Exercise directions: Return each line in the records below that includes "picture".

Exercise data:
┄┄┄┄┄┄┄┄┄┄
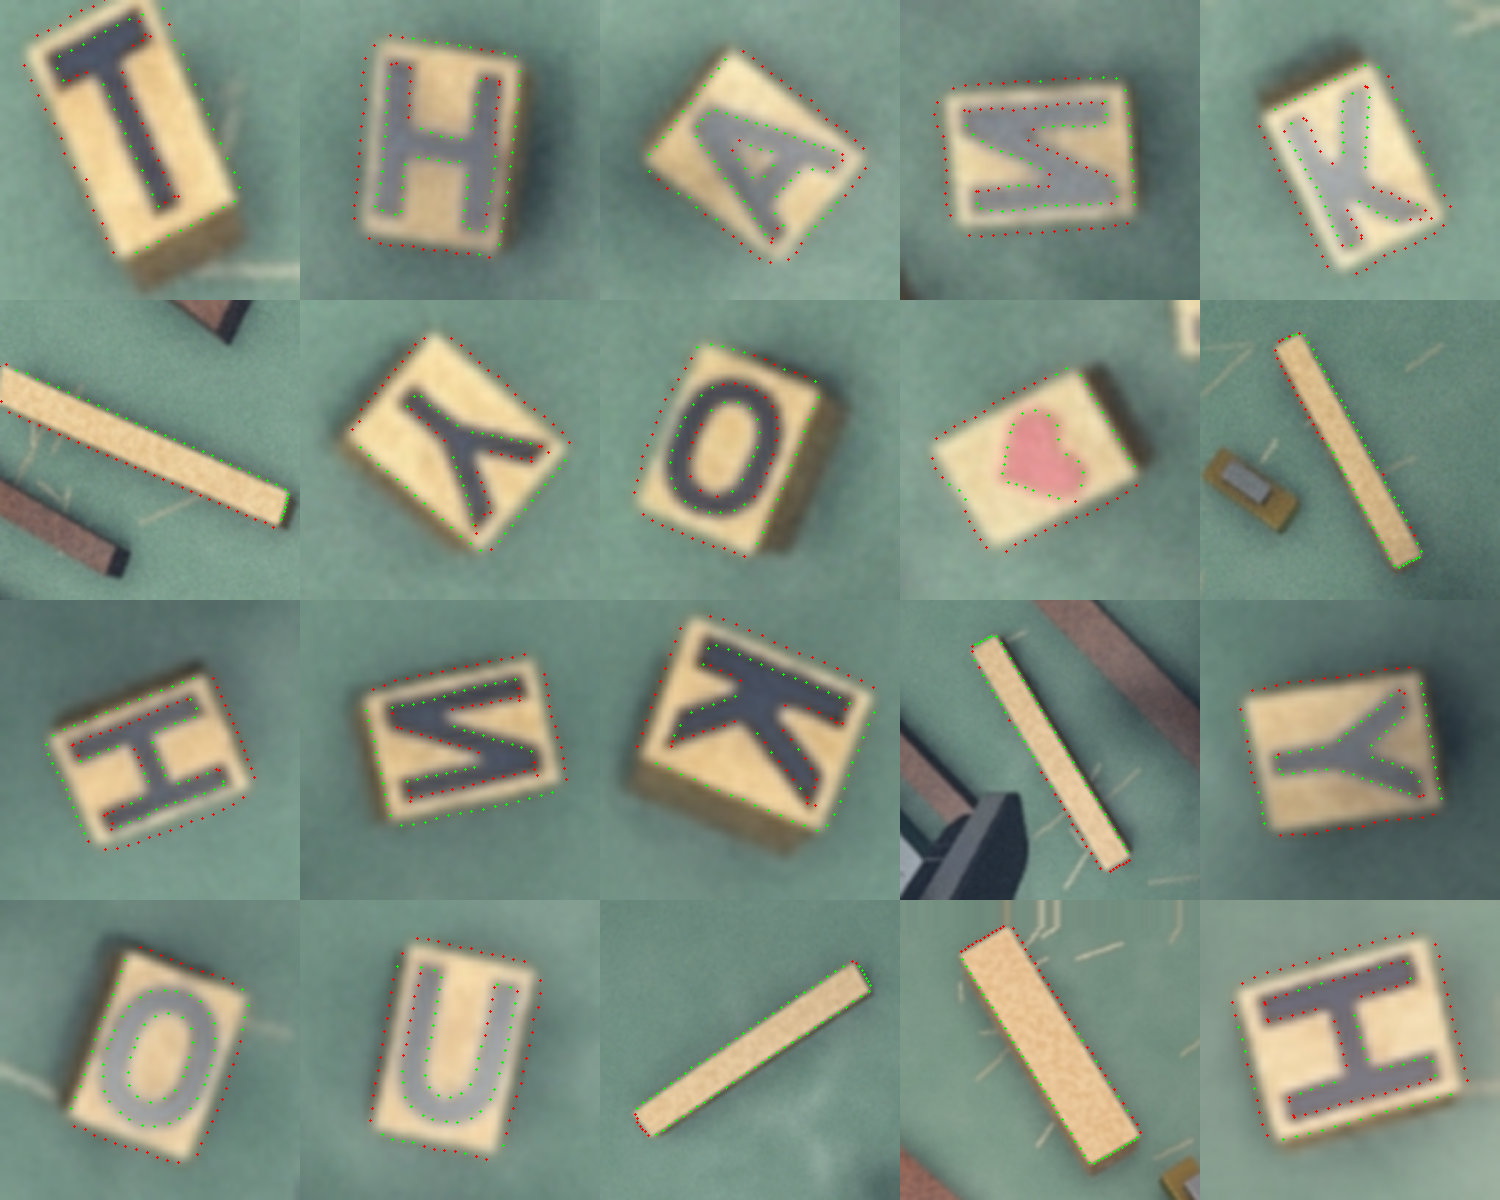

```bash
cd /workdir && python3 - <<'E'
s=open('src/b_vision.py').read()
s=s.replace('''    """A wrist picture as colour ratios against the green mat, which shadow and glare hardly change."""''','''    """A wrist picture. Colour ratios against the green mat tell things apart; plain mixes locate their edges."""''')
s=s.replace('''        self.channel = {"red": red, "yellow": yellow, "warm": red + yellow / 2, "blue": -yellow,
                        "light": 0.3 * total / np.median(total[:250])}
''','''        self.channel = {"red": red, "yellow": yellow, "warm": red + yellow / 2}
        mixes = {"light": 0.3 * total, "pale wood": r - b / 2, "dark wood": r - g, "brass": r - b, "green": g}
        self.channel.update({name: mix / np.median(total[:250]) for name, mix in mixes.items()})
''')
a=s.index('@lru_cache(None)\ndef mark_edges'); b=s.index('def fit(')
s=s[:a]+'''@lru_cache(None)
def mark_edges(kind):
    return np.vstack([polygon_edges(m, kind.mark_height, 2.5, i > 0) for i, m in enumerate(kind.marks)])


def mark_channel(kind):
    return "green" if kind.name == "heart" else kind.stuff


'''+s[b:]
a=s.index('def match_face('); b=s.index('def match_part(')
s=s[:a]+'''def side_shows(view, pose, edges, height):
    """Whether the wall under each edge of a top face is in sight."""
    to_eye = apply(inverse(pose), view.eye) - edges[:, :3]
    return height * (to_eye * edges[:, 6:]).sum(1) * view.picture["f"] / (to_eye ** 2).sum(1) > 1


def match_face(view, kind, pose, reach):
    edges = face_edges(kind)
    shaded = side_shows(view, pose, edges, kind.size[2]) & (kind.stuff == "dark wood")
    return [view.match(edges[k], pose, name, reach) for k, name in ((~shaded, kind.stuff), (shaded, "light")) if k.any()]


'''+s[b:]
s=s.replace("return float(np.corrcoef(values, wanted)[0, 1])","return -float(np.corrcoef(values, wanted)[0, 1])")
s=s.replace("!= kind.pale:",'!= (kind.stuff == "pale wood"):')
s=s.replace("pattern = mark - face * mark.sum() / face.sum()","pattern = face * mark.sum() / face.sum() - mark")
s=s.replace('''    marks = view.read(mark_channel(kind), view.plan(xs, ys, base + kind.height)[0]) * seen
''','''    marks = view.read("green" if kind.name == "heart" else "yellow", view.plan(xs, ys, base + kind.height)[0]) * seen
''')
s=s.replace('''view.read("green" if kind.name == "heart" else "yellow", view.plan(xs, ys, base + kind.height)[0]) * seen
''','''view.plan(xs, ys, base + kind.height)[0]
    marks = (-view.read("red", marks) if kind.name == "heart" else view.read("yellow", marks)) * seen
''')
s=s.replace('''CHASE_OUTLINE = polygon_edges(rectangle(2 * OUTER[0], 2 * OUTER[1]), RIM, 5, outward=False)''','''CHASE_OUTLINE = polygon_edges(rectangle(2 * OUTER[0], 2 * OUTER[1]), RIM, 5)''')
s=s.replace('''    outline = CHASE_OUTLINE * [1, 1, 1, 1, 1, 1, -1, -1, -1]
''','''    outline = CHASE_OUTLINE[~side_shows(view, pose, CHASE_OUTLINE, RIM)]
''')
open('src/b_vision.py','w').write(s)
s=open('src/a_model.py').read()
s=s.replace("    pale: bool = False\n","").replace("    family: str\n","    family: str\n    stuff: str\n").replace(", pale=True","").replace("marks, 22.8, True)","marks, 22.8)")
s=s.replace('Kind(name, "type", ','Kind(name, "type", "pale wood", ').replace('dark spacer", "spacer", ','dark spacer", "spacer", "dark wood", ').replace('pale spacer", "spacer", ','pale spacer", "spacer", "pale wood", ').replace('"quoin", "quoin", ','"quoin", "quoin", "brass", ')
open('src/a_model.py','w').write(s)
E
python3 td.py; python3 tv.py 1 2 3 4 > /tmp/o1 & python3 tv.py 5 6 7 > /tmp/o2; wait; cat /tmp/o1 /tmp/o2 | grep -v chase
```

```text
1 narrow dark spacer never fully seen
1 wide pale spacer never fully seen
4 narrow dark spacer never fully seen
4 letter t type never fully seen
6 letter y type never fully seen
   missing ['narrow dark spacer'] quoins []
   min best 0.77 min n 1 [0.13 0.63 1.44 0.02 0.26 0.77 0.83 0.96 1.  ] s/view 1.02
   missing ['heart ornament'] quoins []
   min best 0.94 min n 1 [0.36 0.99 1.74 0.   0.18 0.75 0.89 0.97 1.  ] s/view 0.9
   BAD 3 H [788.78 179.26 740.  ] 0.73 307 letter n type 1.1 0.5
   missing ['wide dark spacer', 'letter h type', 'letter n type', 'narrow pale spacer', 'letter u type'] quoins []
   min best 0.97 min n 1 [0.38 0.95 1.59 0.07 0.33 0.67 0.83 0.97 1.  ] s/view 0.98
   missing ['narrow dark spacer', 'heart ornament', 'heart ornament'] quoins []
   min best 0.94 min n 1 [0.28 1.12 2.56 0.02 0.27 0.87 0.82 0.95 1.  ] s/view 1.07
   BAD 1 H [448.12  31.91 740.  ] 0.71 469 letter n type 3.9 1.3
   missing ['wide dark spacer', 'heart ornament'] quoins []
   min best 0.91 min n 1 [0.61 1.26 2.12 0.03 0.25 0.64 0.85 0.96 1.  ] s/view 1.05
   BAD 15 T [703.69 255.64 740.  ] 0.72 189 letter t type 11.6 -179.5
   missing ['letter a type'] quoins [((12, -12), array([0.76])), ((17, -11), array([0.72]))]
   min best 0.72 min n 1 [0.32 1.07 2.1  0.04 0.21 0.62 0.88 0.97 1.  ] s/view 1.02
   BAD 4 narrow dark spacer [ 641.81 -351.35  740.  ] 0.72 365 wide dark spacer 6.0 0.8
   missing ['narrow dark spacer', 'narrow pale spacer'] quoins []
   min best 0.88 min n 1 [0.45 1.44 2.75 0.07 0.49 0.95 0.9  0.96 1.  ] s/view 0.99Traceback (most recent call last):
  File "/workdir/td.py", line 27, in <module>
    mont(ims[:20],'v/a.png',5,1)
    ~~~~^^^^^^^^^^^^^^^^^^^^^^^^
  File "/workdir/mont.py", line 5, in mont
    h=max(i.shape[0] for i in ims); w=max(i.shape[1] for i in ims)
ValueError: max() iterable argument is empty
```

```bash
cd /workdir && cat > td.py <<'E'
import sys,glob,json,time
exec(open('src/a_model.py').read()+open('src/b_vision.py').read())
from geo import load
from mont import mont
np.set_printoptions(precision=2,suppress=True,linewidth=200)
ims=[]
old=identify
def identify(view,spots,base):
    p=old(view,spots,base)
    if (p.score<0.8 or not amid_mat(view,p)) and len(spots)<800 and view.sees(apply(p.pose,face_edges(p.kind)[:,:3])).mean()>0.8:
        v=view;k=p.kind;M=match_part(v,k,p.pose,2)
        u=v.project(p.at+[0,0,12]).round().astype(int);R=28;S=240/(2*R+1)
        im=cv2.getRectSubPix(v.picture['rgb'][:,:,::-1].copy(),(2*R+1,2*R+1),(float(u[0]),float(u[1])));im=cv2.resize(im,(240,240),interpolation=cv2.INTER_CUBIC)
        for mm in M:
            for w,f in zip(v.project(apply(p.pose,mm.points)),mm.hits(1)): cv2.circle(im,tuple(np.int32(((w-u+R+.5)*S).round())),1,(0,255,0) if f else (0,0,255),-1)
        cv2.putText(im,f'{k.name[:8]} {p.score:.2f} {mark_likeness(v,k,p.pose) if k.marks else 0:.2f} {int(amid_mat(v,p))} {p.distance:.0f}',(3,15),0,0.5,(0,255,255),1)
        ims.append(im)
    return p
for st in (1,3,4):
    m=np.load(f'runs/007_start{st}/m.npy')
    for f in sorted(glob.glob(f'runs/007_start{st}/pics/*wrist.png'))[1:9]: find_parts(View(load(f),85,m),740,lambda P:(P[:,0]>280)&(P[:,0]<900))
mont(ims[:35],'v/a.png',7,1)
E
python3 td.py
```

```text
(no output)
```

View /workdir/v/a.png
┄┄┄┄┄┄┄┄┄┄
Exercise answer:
s=s.replace('''    """A wrist picture as colour ratios against the green mat, which shadow and glare hardly change."""''','''    """A wrist picture. Colour ratios against the green mat tell things apart; plain mixes locate their edges."""''')
    return height * (to_eye * edges[:, 6:]).sum(1) * view.picture["f"] / (to_eye ** 2).sum(1) > 1
        im=cv2.getRectSubPix(v.picture['rgb'][:,:,::-1].copy(),(2*R+1,2*R+1),(float(u[0]),float(u[1])));im=cv2.resize(im,(240,240),interpolation=cv2.INTER_CUBIC)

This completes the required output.